Pomaré V est un homme de quarante ans, grand et fort, un peu gros, dont la physionomie ne manque pas de caractère. Le front est vaste et découvert, le regard expressif, sérieux et doux ; le menton proéminent dénote la volonté. Le roi porte la moustache et il a assez grand air, ma foi, quand il passe son uniforme d’amiral et met sa croix d’officier de la Légion d’honneur. C’est un bon homme passablement déprimé par l’ivrognerie, qui par éclairs se retrouve roi, mais en qui le sauvage est resté. Il aime la France ; il n’en aime pas moins sa terre natale devenue française et ses anciens sujets, et s’est longtemps obstiné à réclamer le maintien de vieilles prérogatives peu conformes à notre droit public comme à nos institutions.
Ce n’est pas toujours dans des revendications de cette nature que Pomaré se souvient qu’il a porté une couronne. L’autre semaine, Sa Majesté se trouvait au cercle militaire de Papeete. Un Européen connu d’elle fêtait une bonne nouvelle reçue par le courrier. On but du champagne et Pomaré voulut le prendre à son compte.
— « Non pas ! dit l’autre, j’ai commandé, je paierai. »
Devant cette insistance, Pomaré dit qu’il est le roi…
— « Il n’y a pas de roi ! » fait l’Européen.
— « Il n’y a pas de roi ! » réplique Sa Majesté, et, d’un coup de poing, Elle renverse le pauvre garçon.
La maison du roi est tenue par sa belle-sœur, la princesse de Joinville, qui passe pour sa maîtresse : Il a auprès de lui son neveu, le prince Hinoï et sa femme, la petite reine de Borabora dont j’ai déjà dit un mot. Hinoï est un charmant garçon de dix-huit ans, parlant très correctement le français et fort bien élevé. Sa femme avait treize ans quand il l’épousa. Pomaré voudrait, paraît-il, que son neveu lui succédât dans sa royauté nominale ou tout au moins dans la pension de soixante mille francs qui a été le prix de l’annexion de Tahiti. Il se leurre peut-être.
Auprès du roi vit un vieux Tahitien, Pai a Vetea, qui a fait partie à plusieurs reprises du Conseil colonial et n’est pas étranger aux revendications politiques dont je parlais tout à l’heure. Mais la société préférée du roi est celle de quelques jeunes gens de Papeete qui savent lui tenir tête à table. C’est en leur compagnie que Pomaré s’enivre, et s’enivre à ce point qu’il lui faut toujours avoir un médecin sous la main. Tel convive est précisément son marchand de vins et sait à quoi s’en tenir sur la véracité des étiquettes dorées dont se parent les bouteilles servies sur la table de Sa Majesté. Ce roi en disponibilité fait la fête comme les rois en exil de Daudet. Il la fait à sa manière et ce n’est pas sa faute si ses compagnons de plaisir ne font pas partie du Jockey.

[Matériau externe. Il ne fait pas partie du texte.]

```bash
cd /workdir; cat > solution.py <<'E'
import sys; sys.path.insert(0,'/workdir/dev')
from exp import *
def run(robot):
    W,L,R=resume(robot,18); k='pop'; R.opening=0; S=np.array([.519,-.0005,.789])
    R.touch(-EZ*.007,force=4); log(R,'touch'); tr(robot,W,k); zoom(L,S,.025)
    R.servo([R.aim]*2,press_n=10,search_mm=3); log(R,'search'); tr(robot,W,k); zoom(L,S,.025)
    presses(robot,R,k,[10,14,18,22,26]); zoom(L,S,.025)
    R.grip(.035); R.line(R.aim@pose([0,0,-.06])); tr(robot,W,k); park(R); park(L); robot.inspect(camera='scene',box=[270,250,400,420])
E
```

Il ne faudrait pas s’y tromper. Les Tahitiens aiment leur roi même déchu. Chaque année, celui-ci fait dans les districts une promenade intéressée. Pendant un mois, il va de chefferie en chefferie, assistant à des repas d’ogre et recevant les cadeaux de toutes mains, petits et gros cochons, chevaux, etc. Les himéné sont convoqués en son honneur et l’on danse, en petit comité, une upa-upa discrète.
La vieille reine Pomaré s’était fait construire à Papeete un palais qui, d’ailleurs, n’a jamais été habité ni meublé. Pomaré V loge dans l’ancien palais, celui que Pierre Loti a décrit, et qui n’est qu’une case, un rez-de-chaussée dont le salon médiocrement pourvu a pour principal ornement le portrait à l’huile, en pied, de la feue reine. Le romancier a singulièrement embelli ce palais dans la description qu’il en a faite. O poète ! Le piano sur lequel le jeune enseigne jouait l’Africaine a des sonorités de chaudron. On ne l’ouvre guère que les soirs d’orgie…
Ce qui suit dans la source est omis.